Autre question: – Comment Gil Roman a réagi? Peut-il vraiment rester, encadré par un maître de ballet?

«Pas de dysfonctionnement financier»

«Sur le plan de la gestion financière de la structure, nous n'avions pas de signe de dysfonctionnement non plus», ajoute Grégoire Junod.

«Nous voulons nous assurer que Gil Roman n'élèvera plus jamais la voix!»

«Mais oui, cela montre clairement qu'il manque un contre-pouvoir au sein de la direction, où tout le monde est ami depuis si longtemps. D'où la modification de l'organigramme.»

«Le directeur artistique ne connaissait pas les accusations qui pesaient sur le directeur de production. J'ai pu m'en assurer.»

«C'est une lettre qui a attiré mon attention, qui a ouvert une porte et qui m'a poussée à déclencher deux audits en 24 heures.»

Solange Peters ajoute: «Lorsque je suis arrivée, je venais avec un regard nouveau et je n'ai rien entendu, alors que j'étais présente au ballet.»

«Les éléments dont on a eu connaissance au printemps, on ne les connaissait pas avant!»

«L'audit de 2008 concernait le positionnement de la compagnie, c'est autre chose.»

Grégoire Junod répond: «2013, c'était une dénonciation anonyme qui n'est jamais remontée au conseil de fondation et qui a donné lieu à un avertissement et à la mise en place d'une personne de confiance au sein de l'intitution.»

Place aux questions

- 2008, 2013, 2021… trois crises et enquêtes qui mettaient déjà le directeur de production en cause, avec un Gil Roman qui le protégeait. Etrange de laisser ce directeur artistique en place…

Rappel de 3 démarches pour soutenir les institutions

- Appui aux institutions.

- Mandat d'une entreprise qui fera des sondages réguliers dans les institutions.

- Dispositif de soutien mutualisé entre les institutions, petites et grandes, et les compagnies culturelles.

«Attachement extrêmement fort au BBL et à son directeur artistique»

«Ce qui ressort aussi de cet audit, c'est l'attachement extrêmement fort au BBL, mais aussi la reconnaissance des qualités artistiques de Gil Roman. Egalement de la part du public, c'est aussi pour cela que l'on doit se battre.»

Solange Peters, présidente de la FBBL et Grégoire Junod, vice-président de la FBBL et syndic de Lausanne lors de la conférence de presse.

«On espère que l'équipe qui conduit le BBL actuellement adhérera à nos propositions et tiendra le choc», indique Grégoire Junod.

«Il y a de gros enjeux et des attentes dans cette reconstruction. L'effort de témoignage doit être récompensé.»

«Recadrage d'un directeur artistique, un organigramme plus clair, un licenciement et la tolérance zéro quant aux comportements inadéquats… Ces éléments sont forts.»

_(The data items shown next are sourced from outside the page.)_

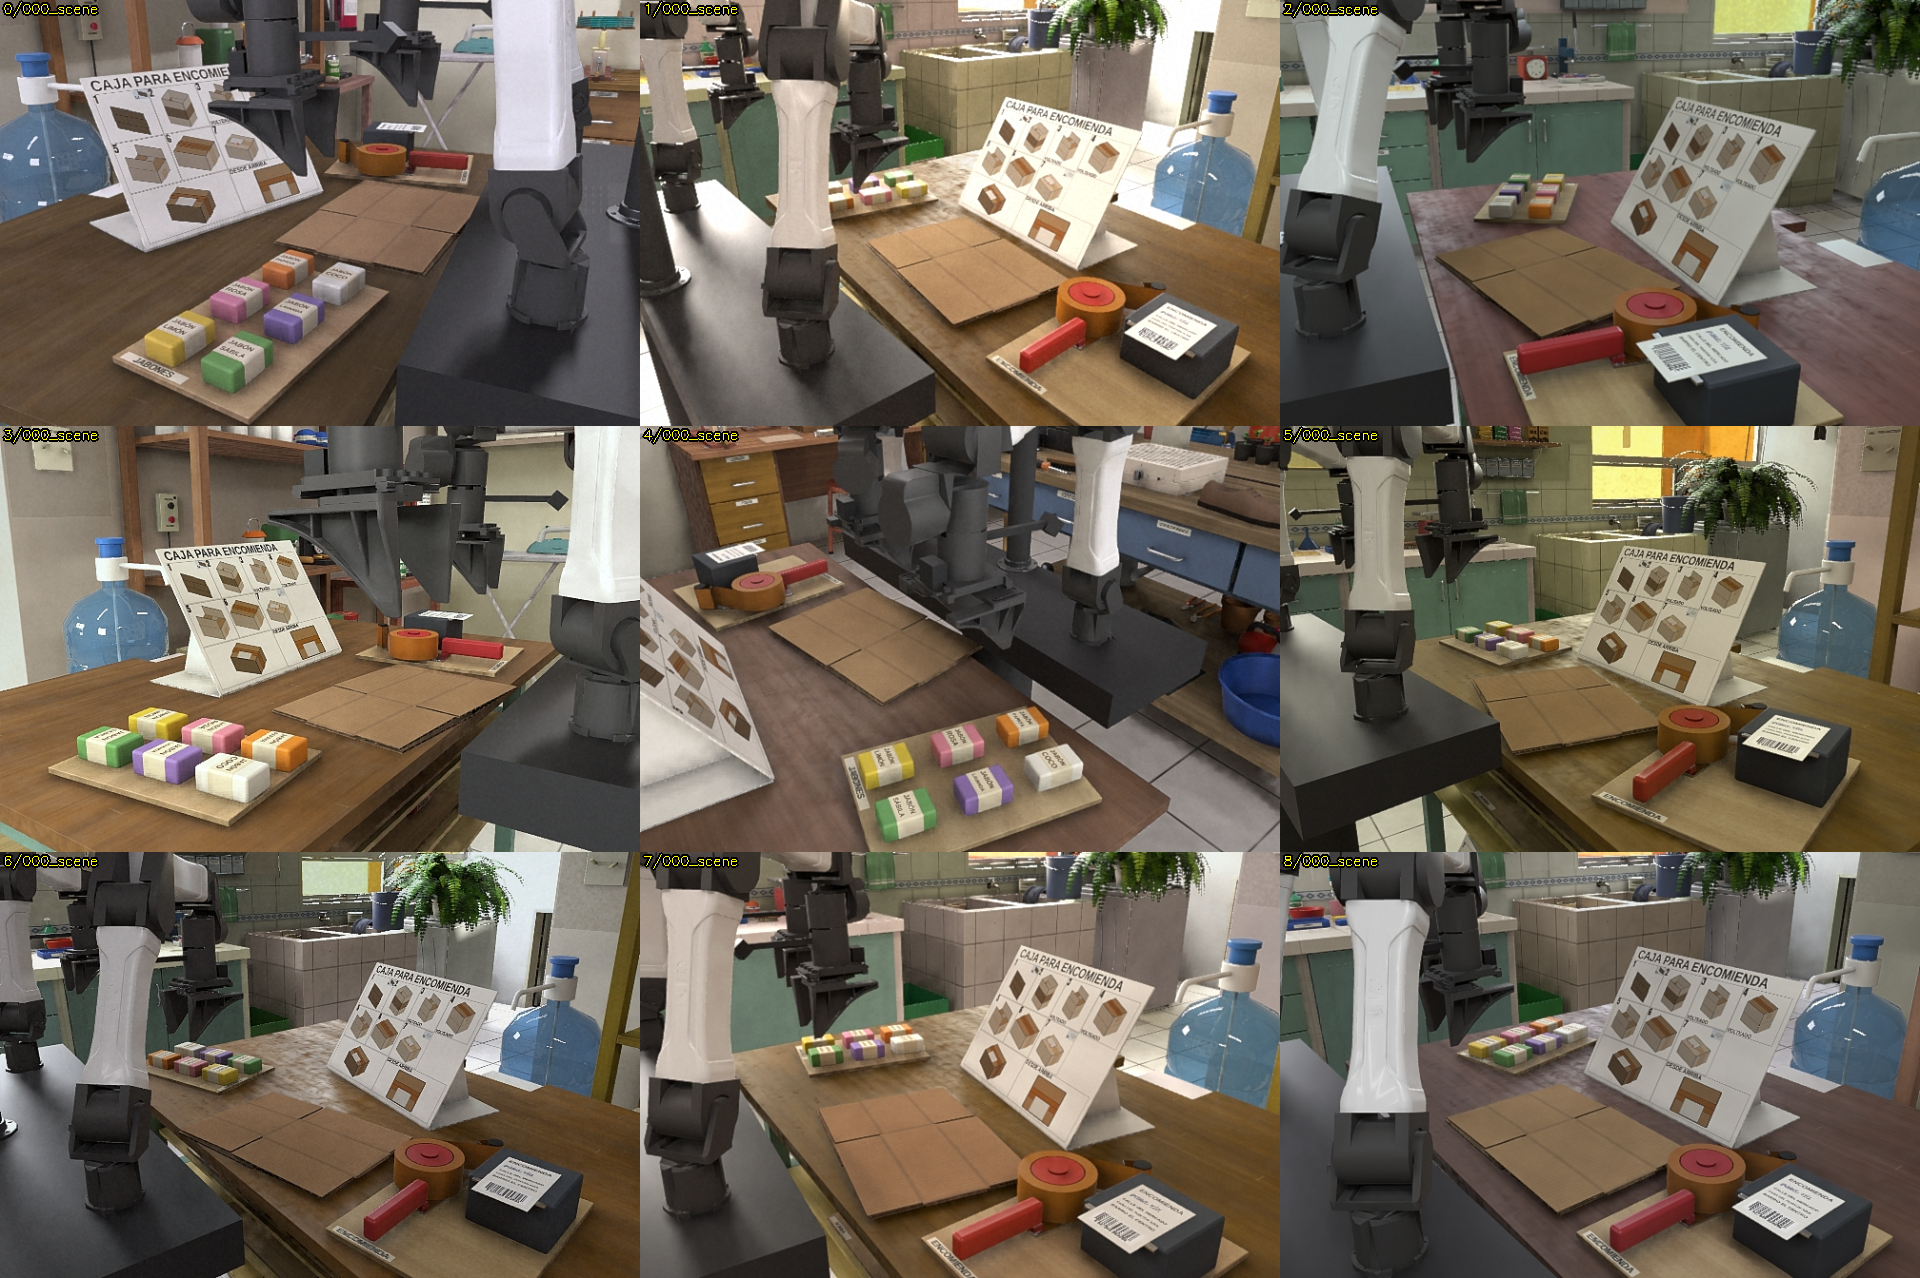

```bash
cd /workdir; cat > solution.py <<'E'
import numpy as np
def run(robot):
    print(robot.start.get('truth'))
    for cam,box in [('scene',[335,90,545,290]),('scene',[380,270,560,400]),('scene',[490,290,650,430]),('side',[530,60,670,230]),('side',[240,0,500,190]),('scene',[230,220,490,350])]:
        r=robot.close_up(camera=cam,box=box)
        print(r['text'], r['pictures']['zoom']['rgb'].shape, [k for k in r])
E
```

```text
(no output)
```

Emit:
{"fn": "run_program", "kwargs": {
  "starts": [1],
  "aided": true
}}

«Le Conseil de fondation suit la totalité des recommandations de l'audit.»

"Un bilan sans concessions"

«Nous avons un bilan complet avec cet audit, un bilan sans concessions.»

«C'est aussi l'occasion pour le Conseil de fondation de témoigner de la reconnaissance pour les dommages causés aux collaborateurs.»

«Nous voulions une procédure qui inspire confiance, d'où le cadre fixé d'entente avec le syndicat des comédiens. Le fait que beaucoup d'anciens sont aussi venus témoigner montre que cela a bien fonctionné.»

Grégoire Junod prend la parole

«La Ville soutient évidemment ces mesures.»